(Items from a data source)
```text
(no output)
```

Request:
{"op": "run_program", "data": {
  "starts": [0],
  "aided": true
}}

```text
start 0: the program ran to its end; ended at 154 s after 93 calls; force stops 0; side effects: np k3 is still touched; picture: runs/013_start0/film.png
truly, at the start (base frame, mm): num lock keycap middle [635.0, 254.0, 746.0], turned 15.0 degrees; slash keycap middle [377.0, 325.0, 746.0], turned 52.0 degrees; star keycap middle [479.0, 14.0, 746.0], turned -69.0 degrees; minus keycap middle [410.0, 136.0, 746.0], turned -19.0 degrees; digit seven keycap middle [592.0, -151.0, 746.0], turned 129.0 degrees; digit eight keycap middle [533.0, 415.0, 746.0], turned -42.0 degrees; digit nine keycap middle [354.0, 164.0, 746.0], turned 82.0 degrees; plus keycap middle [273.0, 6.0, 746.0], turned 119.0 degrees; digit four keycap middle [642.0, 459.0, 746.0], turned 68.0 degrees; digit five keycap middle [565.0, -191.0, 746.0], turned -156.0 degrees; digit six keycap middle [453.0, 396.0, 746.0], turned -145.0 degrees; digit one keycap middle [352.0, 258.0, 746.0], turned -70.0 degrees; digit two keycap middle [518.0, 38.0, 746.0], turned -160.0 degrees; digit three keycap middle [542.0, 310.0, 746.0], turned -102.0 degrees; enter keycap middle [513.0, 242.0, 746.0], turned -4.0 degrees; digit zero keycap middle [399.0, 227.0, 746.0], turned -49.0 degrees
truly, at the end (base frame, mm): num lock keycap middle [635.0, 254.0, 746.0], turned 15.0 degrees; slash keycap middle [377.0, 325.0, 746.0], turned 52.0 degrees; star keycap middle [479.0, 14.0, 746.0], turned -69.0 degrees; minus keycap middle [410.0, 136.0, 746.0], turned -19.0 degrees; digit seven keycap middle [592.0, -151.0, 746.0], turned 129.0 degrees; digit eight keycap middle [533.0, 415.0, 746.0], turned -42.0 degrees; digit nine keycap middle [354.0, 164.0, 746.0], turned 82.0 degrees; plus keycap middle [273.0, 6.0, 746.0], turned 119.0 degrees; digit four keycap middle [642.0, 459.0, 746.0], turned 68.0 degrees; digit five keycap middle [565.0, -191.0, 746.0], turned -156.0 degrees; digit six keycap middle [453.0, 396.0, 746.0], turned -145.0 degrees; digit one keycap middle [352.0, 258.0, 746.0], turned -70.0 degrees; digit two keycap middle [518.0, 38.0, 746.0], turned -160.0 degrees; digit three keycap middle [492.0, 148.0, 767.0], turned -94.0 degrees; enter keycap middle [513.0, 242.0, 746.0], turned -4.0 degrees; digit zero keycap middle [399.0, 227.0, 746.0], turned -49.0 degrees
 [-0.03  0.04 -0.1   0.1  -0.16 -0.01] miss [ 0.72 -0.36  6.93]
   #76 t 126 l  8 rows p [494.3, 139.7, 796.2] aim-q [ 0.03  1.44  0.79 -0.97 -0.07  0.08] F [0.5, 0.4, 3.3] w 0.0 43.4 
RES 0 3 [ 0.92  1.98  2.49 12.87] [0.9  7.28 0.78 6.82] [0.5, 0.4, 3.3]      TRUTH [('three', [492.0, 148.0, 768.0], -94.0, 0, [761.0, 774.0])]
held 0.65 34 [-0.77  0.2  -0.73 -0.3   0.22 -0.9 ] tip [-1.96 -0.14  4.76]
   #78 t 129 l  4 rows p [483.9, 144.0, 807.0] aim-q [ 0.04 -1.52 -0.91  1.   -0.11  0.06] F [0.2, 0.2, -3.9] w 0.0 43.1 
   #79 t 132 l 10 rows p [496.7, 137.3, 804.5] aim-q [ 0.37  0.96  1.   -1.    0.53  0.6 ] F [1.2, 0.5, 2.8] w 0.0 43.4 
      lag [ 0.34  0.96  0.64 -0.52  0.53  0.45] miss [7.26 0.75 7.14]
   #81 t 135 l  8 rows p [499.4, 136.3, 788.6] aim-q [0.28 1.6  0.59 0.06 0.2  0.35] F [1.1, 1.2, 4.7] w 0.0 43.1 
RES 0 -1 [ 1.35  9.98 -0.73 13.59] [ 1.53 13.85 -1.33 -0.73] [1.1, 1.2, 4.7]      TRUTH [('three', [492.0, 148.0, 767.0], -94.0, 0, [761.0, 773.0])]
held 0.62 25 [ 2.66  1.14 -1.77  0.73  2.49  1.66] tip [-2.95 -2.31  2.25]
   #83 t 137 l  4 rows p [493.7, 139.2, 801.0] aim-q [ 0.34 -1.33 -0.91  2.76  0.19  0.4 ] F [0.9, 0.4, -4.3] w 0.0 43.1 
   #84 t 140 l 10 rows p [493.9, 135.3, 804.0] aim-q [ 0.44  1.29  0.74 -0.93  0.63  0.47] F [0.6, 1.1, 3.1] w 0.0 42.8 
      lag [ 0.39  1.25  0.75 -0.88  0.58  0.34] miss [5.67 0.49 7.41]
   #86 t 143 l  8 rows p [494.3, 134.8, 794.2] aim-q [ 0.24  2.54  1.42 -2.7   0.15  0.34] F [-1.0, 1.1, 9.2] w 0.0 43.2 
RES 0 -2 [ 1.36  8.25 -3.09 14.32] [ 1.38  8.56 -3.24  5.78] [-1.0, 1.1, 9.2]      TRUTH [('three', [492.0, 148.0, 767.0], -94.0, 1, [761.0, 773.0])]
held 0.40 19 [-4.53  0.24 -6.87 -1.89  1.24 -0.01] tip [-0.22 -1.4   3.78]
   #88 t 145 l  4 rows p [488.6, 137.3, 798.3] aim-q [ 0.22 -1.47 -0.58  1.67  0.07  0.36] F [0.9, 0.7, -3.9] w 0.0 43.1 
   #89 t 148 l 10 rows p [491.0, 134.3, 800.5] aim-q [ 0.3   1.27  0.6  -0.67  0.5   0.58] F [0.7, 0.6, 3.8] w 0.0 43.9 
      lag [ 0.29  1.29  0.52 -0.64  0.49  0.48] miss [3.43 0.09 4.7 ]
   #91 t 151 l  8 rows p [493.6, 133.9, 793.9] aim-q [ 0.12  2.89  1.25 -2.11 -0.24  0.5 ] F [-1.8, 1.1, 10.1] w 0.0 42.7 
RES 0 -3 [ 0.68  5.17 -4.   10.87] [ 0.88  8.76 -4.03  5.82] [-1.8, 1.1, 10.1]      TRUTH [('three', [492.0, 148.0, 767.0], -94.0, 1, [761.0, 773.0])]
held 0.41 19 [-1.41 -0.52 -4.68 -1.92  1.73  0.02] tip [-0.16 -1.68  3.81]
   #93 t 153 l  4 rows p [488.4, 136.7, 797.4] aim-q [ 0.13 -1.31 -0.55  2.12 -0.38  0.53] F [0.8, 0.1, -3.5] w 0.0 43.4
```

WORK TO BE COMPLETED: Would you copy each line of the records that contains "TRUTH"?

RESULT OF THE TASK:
RES 0 3 [ 0.92  1.98  2.49 12.87] [0.9  7.28 0.78 6.82] [0.5, 0.4, 3.3]      TRUTH [('three', [492.0, 148.0, 768.0], -94.0, 0, [761.0, 774.0])]
RES 0 -1 [ 1.35  9.98 -0.73 13.59] [ 1.53 13.85 -1.33 -0.73] [1.1, 1.2, 4.7]      TRUTH [('three', [492.0, 148.0, 767.0], -94.0, 0, [761.0, 773.0])]
RES 0 -2 [ 1.36  8.25 -3.09 14.32] [ 1.38  8.56 -3.24  5.78] [-1.0, 1.1, 9.2]      TRUTH [('three', [492.0, 148.0, 767.0], -94.0, 1, [761.0, 773.0])]
RES 0 -3 [ 0.68  5.17 -4.   10.87] [ 0.88  8.76 -4.03  5.82] [-1.8, 1.1, 10.1]      TRUTH [('three', [492.0, 148.0, 767.0], -94.0, 1, [761.0, 773.0])]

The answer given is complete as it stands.